Doch wie ist es eigentlich zum Prozess gekommen? Im Oktober 2017 kam es zum Streit zwischen dem Mann und seiner Lebenspartnerin, während des er ihr ihren Schlüsselbund samt Autoschlüssel entwendet haben soll. Später kehrte er in ihrer Abwesenheit in ihre Wohnung zurück, trank Wein und telefonierte nach 23 Uhr auf dem Balkon mit ihr.
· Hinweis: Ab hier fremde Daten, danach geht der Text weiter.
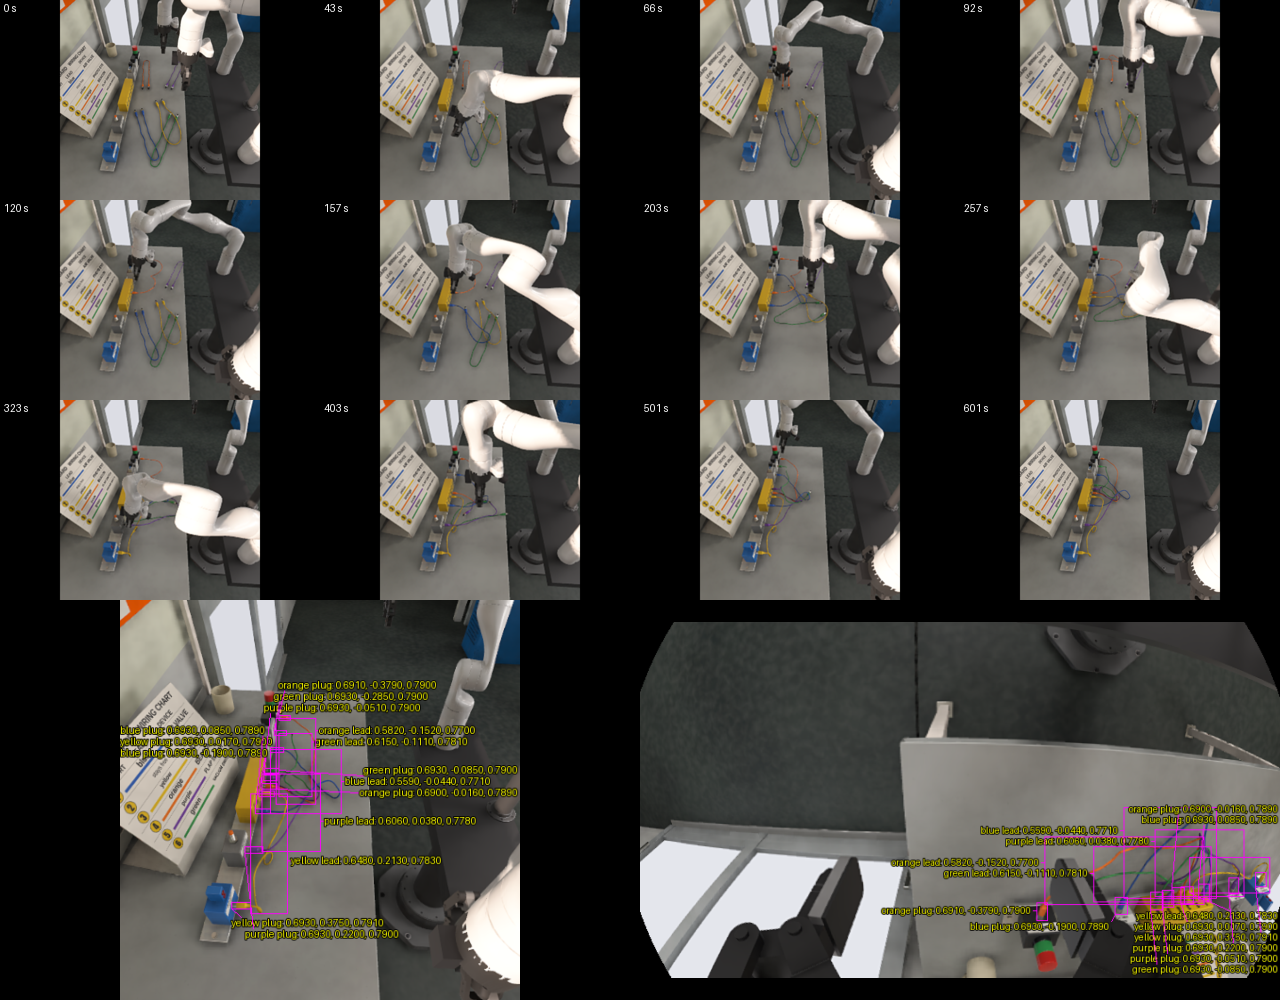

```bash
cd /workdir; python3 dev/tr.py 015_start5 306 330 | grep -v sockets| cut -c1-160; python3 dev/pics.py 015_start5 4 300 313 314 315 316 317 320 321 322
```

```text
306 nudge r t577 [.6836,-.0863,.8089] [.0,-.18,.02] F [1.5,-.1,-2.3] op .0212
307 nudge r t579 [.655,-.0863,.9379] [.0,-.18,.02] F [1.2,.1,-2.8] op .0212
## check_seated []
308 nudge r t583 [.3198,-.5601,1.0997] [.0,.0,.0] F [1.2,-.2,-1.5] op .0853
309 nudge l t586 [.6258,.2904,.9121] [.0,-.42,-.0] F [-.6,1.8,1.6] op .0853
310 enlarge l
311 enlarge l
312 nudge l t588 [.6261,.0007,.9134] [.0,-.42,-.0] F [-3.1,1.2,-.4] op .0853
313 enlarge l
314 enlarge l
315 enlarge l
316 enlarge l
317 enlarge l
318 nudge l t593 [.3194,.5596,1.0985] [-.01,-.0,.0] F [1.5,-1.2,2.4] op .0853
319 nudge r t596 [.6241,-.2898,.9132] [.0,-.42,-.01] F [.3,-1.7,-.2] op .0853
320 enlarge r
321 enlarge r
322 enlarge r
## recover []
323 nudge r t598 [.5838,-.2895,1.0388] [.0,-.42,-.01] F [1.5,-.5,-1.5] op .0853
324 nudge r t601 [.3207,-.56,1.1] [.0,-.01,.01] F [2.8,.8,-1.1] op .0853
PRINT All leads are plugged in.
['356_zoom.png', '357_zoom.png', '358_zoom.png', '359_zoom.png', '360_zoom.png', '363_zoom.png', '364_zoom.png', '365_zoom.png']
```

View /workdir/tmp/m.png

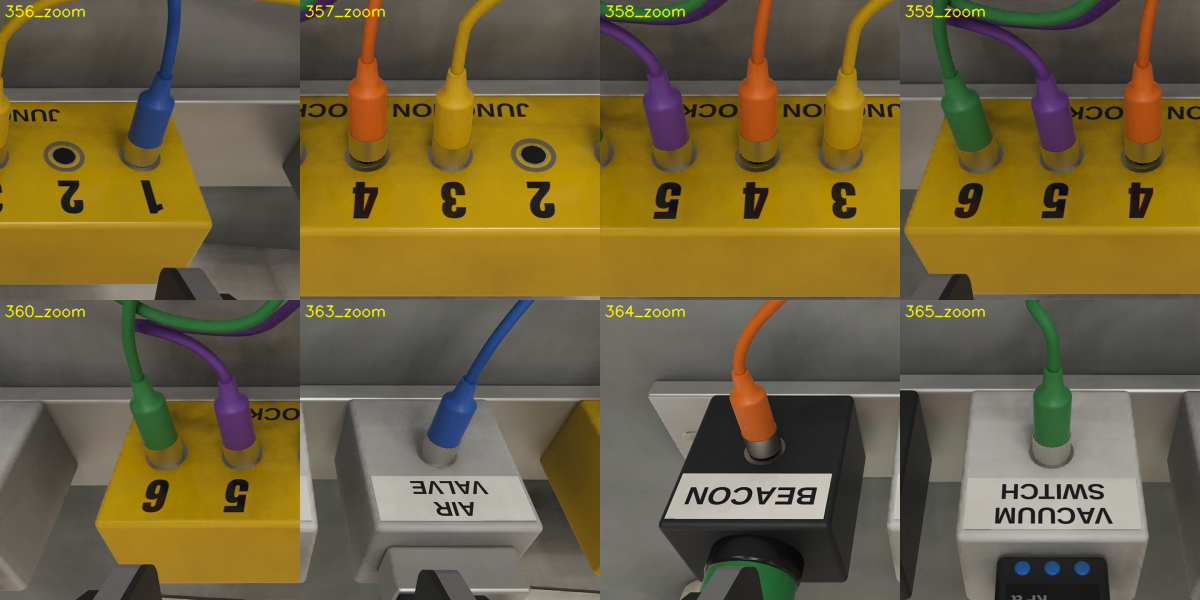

Dies tat er allerdings laut, sodass die Nachbarn die Polizei riefen, weil sie zum einen um ihre Nachtruhe gebracht wurden und zum anderen dachten, dass der Mann seiner Lebenspartnerin etwas antun könnte.

Als zwei Polizisten rasch vor Ort waren, trafen sie einen hoch emotionalisierten und alkoholisierten Mann an, der nicht kooperieren wollte, weshalb die Beamten ihn auf dem Boden fixierten und Verstärkung anforderten.

Der Mann sah das ganz anders. Er klagt:

«Ich mache die Tür auf und zwei Polizisten stürmen rein und schreien ‹Wo ist sie?›. Die kamen wie ein Überfallkommando, und stiessen mich an die Türe, sodass ich mir zwei Rippen gebrochen habe.»

Natürlich habe er bei seinem Alkoholkonsum nicht mehr klar denken können – die spätere Untersuchung ergab 1,6 Promille in seinem Blut. Doch aggressiv sei er erst geworden, als er in Unterhosen und barfuss nach Frauenfeld «in die Kiste» gebracht worden sei. Der Beschuldigte rechtfertigt sich:

«Da habe ich im Auto sicher das eine oder andere gesagt, dass ich nicht hätte sagen sollen. Aber in dieser Lage ist das ja wohl verständlich.»

Es kam noch schlimmer: «Ich bin auf Medikamente angewiesen. Als ich morgens um 2 Uhr darum bat, wurde mir gesagt, dass ich bis um acht warten sollte. Das lasse ich mir nicht bieten – auch nicht von Polizisten!»

Gericht verlängert eine frühere Probezeit

Die Richterin räumt in ihrer Urteilsbegründung zwar ein, dass es durchaus sein könne, dass die Polizei die ganze Situation falsch eingeschätzt habe, doch er habe auch nicht friedlich die Türe aufgemacht und schon vorher rumgelärmt.

Und eines sei ganz sicher, meinte die Richterin:

«Die Polizisten haben sicher nicht zum Spass Verstärkung angefordert; da hat die Polizei schon Wichtigeres zu tun.»

Alles in allem hätte die Menge an Verfehlungen locker dafür gereicht, um die Geldstrafe höher anzusetzen: «Selbst die doppelte Geldstrafe wäre noch angemessen gewesen; Sie sind mild davongekommen», rieb die Richterin dem Beschuldigten deutlich das Strafmass unter die Nase.

Das Gericht blieb weitgehend bei seinem Urteil und strich nur die Tätlichkeit und stufte die mehrfache Drohung auf eine einfache Drohung herunter, da Aussagen teilweise nicht verwertbar gewesen seien. Hinzu kamen jedoch nun noch 700 weitere Franken an Gerichtskosten. Ebenso wurde die Probezeit für einen früheren Strafbefehl (20 Tagessätze à 50 Franken) aus dem Jahr 2016 um ein Jahr verlängert.

Am Ende gab es noch einen Tipp fürs weitere Leben:

«Versuchen Sie, Ihre Emotionen in Zukunft in den Griff zu bekommen. Sie kennen doch das Sprichwort: ‹De Gschiider git nah, de Esel bliebt stah›.»

Ob der Beschuldigte das Urteil weiterziehen wird, ist noch offen, schloss er doch bei Verhandlungsbeginn diese Möglichkeit nicht aus, «falls ich mit dem Urteil nicht einverstanden sein sollte».